Seringkali, jagung ditanam sebagai monokultur (satu jenis tanaman saja di satu area luas). Praktik ini memang efisien secara logistik, namun rentan terhadap serangan hama dan penurunan kualitas tanah. Di sinilah peran keanekaragaman hayati menjadi sangat krusial.
Ekosistem yang beragam menyediakan layanan gratis bagi petani, seperti:
Pengendali Hama Alami: Adanya serangga predator dan burung di sekitar ladang membantu menekan populasi hama tanpa perlu ketergantungan penuh pada pestisida kimia.
Kesehatan Tanah: Mikroorganisme tanah yang beragam membantu proses dekomposisi nutrisi, sehingga tanaman jagung dapat tumbuh lebih optimal.
Polinasi: Meskipun jagung menyerbuk melalui angin, keberadaan tanaman penyangga di sekitarnya mendukung kehidupan serangga penyerbuk yang penting bagi tanaman pangan lainnya.

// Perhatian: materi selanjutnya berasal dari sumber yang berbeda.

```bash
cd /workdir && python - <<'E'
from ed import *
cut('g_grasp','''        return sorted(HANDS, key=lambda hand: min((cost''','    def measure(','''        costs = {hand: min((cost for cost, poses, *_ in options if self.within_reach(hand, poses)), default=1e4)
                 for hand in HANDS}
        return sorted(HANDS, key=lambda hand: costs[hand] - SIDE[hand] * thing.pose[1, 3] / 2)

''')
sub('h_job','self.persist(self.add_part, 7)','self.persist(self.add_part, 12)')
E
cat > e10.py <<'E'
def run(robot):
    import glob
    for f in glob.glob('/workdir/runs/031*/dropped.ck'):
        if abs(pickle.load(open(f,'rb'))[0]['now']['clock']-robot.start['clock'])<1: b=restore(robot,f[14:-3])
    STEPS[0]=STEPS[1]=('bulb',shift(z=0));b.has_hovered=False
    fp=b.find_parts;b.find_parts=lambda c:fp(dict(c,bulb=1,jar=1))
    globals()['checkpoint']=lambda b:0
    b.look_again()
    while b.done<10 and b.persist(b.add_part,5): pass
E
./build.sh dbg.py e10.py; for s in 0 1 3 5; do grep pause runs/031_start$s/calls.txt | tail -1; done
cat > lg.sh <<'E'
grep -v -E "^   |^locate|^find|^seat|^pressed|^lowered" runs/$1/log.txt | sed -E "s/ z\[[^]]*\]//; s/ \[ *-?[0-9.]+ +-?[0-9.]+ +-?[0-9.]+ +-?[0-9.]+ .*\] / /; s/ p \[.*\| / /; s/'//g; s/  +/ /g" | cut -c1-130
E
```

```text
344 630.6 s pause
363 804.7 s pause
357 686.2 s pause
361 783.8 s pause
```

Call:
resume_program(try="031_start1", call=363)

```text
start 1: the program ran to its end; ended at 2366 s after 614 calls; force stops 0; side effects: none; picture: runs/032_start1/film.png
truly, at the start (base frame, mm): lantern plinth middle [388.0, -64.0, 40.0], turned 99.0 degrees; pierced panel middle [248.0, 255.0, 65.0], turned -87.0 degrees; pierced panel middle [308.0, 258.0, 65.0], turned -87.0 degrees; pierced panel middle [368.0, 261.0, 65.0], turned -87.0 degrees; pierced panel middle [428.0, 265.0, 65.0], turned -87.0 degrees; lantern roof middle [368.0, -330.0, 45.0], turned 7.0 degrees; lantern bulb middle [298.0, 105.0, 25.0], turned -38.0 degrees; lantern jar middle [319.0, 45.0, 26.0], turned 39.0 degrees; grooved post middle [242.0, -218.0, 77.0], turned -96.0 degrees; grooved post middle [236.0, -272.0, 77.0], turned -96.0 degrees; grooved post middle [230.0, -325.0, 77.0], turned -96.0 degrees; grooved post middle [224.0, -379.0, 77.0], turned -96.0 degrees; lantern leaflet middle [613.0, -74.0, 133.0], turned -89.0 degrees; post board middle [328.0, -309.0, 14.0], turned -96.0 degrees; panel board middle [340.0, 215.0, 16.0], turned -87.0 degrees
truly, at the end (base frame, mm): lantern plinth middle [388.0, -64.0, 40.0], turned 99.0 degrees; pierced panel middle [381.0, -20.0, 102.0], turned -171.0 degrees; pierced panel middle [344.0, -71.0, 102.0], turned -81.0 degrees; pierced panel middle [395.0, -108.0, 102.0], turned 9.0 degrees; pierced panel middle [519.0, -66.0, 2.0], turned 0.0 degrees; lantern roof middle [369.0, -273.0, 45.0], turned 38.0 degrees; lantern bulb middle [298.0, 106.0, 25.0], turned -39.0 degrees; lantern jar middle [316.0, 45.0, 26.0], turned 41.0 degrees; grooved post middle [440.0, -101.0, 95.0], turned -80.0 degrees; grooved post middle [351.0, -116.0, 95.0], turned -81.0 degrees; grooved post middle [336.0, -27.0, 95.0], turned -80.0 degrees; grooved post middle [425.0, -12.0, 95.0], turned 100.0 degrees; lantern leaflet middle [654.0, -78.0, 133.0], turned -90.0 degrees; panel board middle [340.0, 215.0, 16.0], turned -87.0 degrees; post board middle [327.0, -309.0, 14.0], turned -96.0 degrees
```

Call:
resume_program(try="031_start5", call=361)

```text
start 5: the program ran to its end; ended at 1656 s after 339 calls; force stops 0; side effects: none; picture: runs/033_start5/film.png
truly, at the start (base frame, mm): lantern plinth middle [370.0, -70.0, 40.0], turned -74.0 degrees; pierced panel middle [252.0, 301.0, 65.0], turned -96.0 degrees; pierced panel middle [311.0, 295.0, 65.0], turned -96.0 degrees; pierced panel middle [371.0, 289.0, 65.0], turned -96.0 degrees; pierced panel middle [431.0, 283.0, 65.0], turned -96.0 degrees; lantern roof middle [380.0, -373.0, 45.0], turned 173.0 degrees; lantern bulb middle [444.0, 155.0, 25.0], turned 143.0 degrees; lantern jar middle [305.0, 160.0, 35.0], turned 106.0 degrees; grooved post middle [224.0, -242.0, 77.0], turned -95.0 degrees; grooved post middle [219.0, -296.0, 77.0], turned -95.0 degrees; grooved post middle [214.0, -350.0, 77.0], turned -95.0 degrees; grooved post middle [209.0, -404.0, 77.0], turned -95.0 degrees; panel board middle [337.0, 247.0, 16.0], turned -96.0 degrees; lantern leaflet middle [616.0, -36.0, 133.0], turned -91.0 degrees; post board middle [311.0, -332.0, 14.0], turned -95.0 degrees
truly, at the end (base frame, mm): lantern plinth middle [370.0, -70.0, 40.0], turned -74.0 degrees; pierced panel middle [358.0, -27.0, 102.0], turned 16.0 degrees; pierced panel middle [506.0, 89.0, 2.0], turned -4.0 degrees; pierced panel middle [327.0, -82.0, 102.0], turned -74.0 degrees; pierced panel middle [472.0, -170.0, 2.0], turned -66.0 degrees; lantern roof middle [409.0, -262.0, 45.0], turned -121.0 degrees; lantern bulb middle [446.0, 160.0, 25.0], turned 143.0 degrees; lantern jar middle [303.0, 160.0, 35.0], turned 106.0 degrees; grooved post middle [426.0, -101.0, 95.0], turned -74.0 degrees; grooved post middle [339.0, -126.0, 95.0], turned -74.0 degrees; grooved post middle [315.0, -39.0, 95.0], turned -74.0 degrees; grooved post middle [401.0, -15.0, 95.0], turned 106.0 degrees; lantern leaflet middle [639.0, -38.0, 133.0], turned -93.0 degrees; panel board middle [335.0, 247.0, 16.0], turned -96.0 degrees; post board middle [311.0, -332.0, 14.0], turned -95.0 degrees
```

Langkah Strategis Pertanian Jagung Berkelanjutan
Mengadopsi pendekatan WWF dalam menjaga bentang alam, para petani dan pemangku kebijakan perlu mulai mengimplementasikan beberapa langkah konkret:
Penerapan Agroforestri: Mengintegrasikan tanaman jagung dengan pohon pelindung atau tanaman keras lainnya. Hal ini tidak hanya menjaga kelembapan tanah, tetapi juga menciptakan koridor bagi satwa liar untuk berpindah tempat tanpa terganggu oleh aktivitas manusia.